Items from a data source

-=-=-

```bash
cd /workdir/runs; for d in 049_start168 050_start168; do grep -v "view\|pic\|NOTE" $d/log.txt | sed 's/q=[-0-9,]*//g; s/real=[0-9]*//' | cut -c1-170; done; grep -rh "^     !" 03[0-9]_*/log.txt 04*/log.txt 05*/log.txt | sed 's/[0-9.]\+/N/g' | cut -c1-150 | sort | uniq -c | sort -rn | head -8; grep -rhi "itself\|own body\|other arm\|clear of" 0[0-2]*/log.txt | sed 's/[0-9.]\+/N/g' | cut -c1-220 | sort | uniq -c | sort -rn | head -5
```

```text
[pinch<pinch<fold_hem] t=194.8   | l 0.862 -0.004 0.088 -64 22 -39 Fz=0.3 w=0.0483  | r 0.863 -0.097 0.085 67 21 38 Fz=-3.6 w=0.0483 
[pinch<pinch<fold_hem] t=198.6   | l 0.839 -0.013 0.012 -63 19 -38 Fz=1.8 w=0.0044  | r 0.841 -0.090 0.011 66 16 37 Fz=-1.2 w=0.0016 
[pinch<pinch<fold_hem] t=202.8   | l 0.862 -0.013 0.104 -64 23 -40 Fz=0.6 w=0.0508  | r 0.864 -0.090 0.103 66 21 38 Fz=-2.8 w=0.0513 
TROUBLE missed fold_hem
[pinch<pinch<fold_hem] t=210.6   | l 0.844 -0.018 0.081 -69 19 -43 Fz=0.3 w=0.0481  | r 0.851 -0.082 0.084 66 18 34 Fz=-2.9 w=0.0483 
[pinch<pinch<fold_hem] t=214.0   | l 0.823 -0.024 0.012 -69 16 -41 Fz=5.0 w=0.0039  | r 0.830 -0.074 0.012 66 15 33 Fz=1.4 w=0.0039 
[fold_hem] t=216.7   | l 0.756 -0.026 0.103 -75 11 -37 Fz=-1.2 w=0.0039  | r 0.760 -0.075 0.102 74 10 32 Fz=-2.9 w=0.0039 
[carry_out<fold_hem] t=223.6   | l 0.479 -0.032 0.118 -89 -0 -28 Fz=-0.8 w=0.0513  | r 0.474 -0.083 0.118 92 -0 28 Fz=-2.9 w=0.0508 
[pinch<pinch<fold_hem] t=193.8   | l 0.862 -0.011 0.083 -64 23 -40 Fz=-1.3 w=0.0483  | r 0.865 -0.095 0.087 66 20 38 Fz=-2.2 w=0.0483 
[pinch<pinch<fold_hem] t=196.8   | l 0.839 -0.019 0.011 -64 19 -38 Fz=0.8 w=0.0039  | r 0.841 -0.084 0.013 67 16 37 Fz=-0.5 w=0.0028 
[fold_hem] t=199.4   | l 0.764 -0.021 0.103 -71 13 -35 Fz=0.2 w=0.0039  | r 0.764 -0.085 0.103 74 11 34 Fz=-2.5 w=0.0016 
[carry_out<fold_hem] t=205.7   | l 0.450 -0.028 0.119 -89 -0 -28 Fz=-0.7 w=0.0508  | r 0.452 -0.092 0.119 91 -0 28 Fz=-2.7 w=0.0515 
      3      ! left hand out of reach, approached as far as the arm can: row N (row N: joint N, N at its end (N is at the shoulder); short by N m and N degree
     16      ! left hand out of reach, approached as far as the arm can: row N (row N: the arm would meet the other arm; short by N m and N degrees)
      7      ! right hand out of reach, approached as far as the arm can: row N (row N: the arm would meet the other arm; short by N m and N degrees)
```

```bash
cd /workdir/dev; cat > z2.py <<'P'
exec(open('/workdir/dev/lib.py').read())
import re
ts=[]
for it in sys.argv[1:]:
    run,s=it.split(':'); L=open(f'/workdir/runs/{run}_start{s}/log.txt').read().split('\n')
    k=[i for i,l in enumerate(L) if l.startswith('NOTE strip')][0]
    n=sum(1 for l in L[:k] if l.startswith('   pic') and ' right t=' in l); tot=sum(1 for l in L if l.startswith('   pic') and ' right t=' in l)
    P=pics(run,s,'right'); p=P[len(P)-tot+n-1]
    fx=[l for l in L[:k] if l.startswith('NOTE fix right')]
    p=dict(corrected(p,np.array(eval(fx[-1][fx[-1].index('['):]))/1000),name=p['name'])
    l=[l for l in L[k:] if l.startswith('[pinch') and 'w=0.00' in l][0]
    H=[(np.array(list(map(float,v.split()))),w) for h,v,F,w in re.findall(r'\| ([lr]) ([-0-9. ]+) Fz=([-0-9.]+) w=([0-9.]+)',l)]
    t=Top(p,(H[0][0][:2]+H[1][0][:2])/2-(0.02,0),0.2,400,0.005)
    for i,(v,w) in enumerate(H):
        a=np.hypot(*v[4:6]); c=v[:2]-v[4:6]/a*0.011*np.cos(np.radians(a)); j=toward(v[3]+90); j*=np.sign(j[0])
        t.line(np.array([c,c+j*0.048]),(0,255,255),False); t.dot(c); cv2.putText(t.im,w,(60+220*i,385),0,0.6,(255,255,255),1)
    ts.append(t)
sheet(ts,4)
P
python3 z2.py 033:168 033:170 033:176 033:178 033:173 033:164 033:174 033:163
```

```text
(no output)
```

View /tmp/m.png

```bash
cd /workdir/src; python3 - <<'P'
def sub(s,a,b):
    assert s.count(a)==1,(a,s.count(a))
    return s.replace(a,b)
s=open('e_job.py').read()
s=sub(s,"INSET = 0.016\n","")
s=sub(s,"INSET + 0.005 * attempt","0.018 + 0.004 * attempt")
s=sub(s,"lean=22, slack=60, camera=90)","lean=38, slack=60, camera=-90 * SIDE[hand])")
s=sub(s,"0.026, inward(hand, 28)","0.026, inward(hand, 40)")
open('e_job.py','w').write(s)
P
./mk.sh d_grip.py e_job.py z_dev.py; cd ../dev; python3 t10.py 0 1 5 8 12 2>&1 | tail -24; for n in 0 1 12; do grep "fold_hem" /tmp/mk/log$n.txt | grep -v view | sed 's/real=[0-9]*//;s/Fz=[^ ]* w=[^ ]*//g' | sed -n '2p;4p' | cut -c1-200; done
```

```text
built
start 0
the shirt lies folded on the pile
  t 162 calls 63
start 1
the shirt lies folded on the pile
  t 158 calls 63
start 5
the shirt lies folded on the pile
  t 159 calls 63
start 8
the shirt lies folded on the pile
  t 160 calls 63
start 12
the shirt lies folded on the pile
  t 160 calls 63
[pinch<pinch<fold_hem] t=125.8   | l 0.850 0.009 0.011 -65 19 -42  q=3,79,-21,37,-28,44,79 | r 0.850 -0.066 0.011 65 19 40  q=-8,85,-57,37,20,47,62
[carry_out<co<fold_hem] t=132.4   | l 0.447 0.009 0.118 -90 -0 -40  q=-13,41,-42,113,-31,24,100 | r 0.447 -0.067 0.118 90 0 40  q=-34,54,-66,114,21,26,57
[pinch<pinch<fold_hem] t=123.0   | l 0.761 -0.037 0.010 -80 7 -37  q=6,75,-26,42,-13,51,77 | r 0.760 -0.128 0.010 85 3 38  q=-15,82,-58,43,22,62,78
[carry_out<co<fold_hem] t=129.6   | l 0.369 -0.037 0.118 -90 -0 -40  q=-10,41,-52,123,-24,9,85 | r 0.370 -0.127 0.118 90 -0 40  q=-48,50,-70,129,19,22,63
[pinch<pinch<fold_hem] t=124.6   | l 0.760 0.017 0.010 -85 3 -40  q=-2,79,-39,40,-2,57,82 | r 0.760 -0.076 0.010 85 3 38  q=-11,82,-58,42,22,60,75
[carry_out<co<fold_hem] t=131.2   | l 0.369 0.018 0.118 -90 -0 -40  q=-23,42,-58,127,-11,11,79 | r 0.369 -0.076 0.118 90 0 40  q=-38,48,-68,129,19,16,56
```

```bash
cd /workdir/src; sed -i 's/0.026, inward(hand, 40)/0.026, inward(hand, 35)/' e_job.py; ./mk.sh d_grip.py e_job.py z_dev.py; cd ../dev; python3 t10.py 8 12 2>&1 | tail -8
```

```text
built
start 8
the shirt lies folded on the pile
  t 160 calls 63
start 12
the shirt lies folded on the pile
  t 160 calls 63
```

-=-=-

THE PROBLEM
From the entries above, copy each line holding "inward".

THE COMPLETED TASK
s=sub(s,"0.026, inward(hand, 28)","0.026, inward(hand, 40)")
cd /workdir/src; sed -i 's/0.026, inward(hand, 40)/0.026, inward(hand, 35)/' e_job.py; ./mk.sh d_grip.py e_job.py z_dev.py; cd ../dev; python3 t10.py 8 12 2>&1 | tail -8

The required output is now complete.